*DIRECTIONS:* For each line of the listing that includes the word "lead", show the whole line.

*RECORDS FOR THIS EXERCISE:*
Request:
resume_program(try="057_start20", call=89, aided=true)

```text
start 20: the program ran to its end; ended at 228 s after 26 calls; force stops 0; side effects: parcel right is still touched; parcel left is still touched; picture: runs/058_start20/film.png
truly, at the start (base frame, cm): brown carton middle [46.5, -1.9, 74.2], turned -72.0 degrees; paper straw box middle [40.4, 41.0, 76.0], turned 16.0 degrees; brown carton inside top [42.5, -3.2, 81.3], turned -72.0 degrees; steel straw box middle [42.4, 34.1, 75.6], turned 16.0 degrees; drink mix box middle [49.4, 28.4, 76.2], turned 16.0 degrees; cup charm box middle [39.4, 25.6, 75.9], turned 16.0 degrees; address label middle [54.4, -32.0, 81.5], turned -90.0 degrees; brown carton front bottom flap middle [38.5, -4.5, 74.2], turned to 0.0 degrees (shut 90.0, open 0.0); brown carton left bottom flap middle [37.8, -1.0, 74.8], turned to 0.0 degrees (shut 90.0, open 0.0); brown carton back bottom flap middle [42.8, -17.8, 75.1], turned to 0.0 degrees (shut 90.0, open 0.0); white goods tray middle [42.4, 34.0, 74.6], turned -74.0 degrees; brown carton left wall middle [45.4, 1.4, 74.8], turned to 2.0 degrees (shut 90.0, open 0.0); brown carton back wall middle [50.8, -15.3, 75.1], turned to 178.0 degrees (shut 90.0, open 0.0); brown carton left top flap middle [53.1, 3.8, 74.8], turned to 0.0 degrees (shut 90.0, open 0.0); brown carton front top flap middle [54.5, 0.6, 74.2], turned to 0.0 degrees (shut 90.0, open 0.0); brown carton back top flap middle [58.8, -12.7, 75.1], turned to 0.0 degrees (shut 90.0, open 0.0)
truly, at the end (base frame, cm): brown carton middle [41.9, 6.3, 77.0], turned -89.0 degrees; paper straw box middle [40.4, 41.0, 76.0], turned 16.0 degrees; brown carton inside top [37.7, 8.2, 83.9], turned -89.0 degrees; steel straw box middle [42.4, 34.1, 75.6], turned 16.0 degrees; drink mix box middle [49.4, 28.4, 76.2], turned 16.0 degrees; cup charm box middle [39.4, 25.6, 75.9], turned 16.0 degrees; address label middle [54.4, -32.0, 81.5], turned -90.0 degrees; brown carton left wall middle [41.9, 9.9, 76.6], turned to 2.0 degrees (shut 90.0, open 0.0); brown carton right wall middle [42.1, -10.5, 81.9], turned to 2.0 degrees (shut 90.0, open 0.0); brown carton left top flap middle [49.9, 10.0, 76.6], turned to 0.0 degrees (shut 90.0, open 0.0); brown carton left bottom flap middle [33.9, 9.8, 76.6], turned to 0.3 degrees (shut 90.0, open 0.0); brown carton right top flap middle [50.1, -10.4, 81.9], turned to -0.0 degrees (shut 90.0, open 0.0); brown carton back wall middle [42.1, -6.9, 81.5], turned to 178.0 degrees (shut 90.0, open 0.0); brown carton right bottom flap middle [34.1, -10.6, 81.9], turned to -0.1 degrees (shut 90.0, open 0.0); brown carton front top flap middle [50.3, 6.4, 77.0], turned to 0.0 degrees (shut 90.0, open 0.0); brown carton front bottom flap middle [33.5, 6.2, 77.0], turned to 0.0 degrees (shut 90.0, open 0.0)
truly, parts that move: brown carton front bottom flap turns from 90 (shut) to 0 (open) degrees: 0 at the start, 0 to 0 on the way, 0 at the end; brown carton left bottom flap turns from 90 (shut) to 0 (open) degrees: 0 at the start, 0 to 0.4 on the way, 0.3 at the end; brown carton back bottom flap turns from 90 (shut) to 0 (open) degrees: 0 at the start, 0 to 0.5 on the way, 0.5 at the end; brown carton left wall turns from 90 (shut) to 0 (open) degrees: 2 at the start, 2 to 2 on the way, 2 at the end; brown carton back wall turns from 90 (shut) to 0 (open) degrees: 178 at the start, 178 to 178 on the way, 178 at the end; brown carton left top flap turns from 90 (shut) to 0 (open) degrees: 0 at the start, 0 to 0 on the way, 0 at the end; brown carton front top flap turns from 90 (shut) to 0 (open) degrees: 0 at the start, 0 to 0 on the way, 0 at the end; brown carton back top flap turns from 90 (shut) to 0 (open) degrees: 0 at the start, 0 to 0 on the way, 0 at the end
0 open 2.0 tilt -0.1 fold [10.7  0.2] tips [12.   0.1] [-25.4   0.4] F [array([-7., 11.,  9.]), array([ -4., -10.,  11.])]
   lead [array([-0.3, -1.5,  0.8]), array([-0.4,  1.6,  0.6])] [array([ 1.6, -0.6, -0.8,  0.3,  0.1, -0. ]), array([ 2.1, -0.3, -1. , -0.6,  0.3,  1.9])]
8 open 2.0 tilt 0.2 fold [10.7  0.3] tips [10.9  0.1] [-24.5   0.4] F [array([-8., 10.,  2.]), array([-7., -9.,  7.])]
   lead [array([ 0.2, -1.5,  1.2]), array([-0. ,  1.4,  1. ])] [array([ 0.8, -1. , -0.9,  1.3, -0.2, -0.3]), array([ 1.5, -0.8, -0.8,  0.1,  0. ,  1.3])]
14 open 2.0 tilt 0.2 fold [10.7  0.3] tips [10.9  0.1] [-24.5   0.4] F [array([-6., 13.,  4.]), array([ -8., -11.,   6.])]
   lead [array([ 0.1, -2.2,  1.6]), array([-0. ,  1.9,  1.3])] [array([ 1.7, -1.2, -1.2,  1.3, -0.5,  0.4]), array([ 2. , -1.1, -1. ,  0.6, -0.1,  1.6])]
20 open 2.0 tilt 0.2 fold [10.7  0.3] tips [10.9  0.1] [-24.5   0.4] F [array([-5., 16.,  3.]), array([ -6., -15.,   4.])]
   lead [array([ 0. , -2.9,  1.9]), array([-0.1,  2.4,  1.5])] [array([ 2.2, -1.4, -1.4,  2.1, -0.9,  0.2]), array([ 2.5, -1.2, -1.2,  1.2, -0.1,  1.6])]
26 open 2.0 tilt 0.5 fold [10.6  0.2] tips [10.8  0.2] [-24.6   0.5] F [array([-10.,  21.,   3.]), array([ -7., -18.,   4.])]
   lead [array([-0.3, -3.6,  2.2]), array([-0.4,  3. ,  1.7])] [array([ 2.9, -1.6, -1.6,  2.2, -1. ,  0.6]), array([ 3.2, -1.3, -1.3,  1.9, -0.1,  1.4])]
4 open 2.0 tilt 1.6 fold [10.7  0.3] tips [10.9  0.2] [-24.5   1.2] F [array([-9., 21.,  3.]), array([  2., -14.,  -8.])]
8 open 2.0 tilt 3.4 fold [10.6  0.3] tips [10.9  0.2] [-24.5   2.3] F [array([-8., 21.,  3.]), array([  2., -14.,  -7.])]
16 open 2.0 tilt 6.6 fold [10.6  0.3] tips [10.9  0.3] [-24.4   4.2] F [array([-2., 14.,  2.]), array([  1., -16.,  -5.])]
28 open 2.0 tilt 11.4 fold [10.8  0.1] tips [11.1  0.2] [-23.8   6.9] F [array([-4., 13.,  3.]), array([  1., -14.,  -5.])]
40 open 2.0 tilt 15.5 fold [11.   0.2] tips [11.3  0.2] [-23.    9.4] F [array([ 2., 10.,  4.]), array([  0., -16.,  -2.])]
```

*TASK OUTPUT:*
   lead [array([-0.3, -1.5,  0.8]), array([-0.4,  1.6,  0.6])] [array([ 1.6, -0.6, -0.8,  0.3,  0.1, -0. ]), array([ 2.1, -0.3, -1. , -0.6,  0.3,  1.9])]
   lead [array([ 0.2, -1.5,  1.2]), array([-0. ,  1.4,  1. ])] [array([ 0.8, -1. , -0.9,  1.3, -0.2, -0.3]), array([ 1.5, -0.8, -0.8,  0.1,  0. ,  1.3])]
   lead [array([ 0.1, -2.2,  1.6]), array([-0. ,  1.9,  1.3])] [array([ 1.7, -1.2, -1.2,  1.3, -0.5,  0.4]), array([ 2. , -1.1, -1. ,  0.6, -0.1,  1.6])]
   lead [array([ 0. , -2.9,  1.9]), array([-0.1,  2.4,  1.5])] [array([ 2.2, -1.4, -1.4,  2.1, -0.9,  0.2]), array([ 2.5, -1.2, -1.2,  1.2, -0.1,  1.6])]
   lead [array([-0.3, -3.6,  2.2]), array([-0.4,  3. ,  1.7])] [array([ 2.9, -1.6, -1.6,  2.2, -1. ,  0.6]), array([ 3.2, -1.3, -1.3,  1.9, -0.1,  1.4])]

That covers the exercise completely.